That is perhaps what IS had intended when it plotted these terrorist attacks: widen the warfront and sharpen the polarisation. Whether it’s the Paris carnage or the blowing up of the Russian airliner in midair it indicates the growing reach of IS and its organisational capacity to carry out such spectacular and coordinated militant attacks. The aerial bombing by the US-led coalition may have stalled the IS advance, but it has failed to drive out the group from the territories under its control.

The militant Islamic State group has much greater appeal for radical Muslims than other such outfits.

With a huge number of foreign fighters, many of them from European countries, joining IS militants, a terrorist attack in their country was predictable. But no one estimated the extent of the group’s capacity to carry out such large-scale mayhem. The identity of the attackers and the mastermind shows that almost all of them were home-grown radicals under the influence of the IS.

Surely most of the foreign fighters have linkages back home, even though they may never return. The cultural alienation and economic marginalisation of the Muslim population, mostly the second and third generation of immigrants, provides a favourable environment for the radical groups to enlist young recruits.

More than Al Qaeda or any other Islamic militant groups, IS with its sizable territorial control in Iraq and Syria and a highly sophisticated propaganda campaign, has much greater appeal for radical Muslims across the world. Its occupation of oil-rich regions provides the group with huge financial resources to continue its activities.

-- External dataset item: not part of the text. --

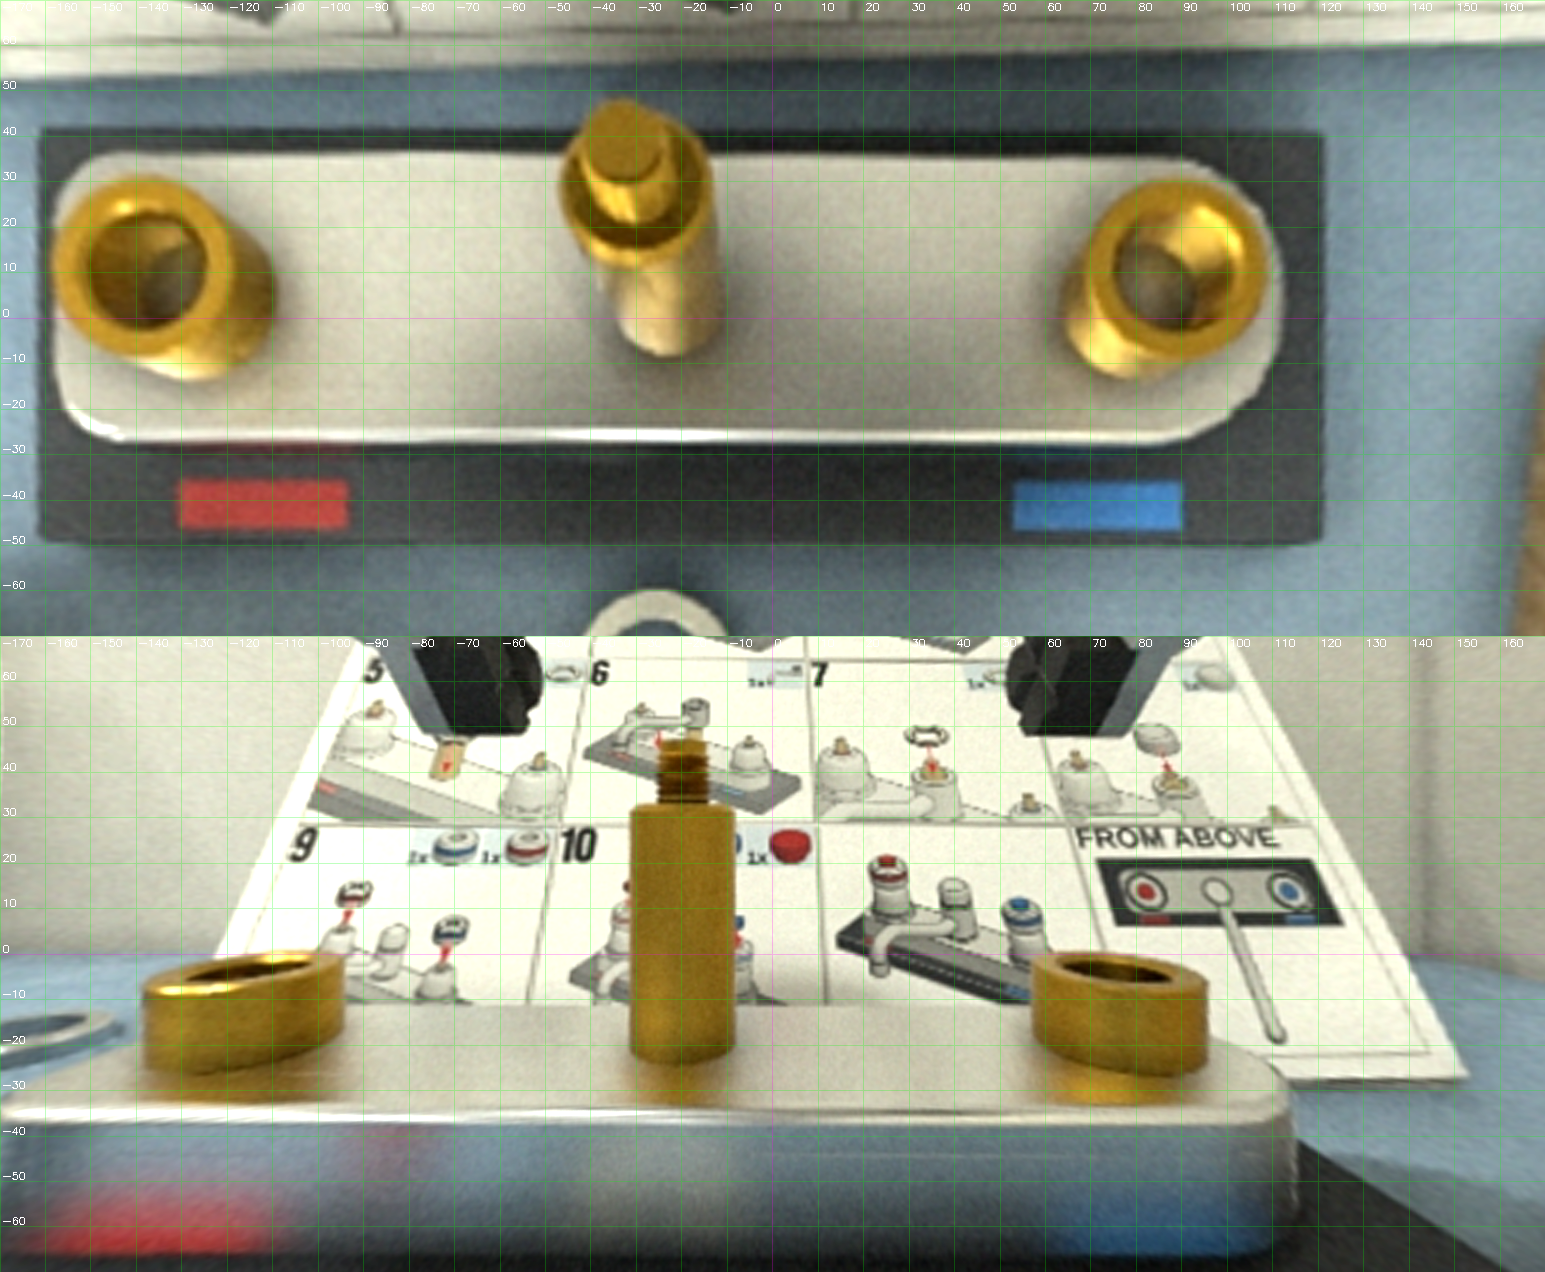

It has also benefited hugely by the ongoing proxy war in the Middle East between the Saudi-led Arab coalition and Iran.

The Saudi financial support for the Sunni militants fighting in Syria has indirectly helped the group. Most of the Saudi-backed groups have joined IS.

The growing tentacles of IS are not confined to the Middle East, but there are clear signs of the group making inroads in this region too. It already has a significant presence in parts of Afghanistan fighting not only the Afghan government forces, but also challenging the Taliban. The two insurgent groups have been engaged in a fierce turf war in eastern Afghanistan.

Most of the Pakistani Taliban and other militant factions fleeing the military operation in the tribal areas have joined IS.

The beheading of Hazara Shia men, women and children in Zabul province last month is another indication of the growing IS influence in the war-torn country.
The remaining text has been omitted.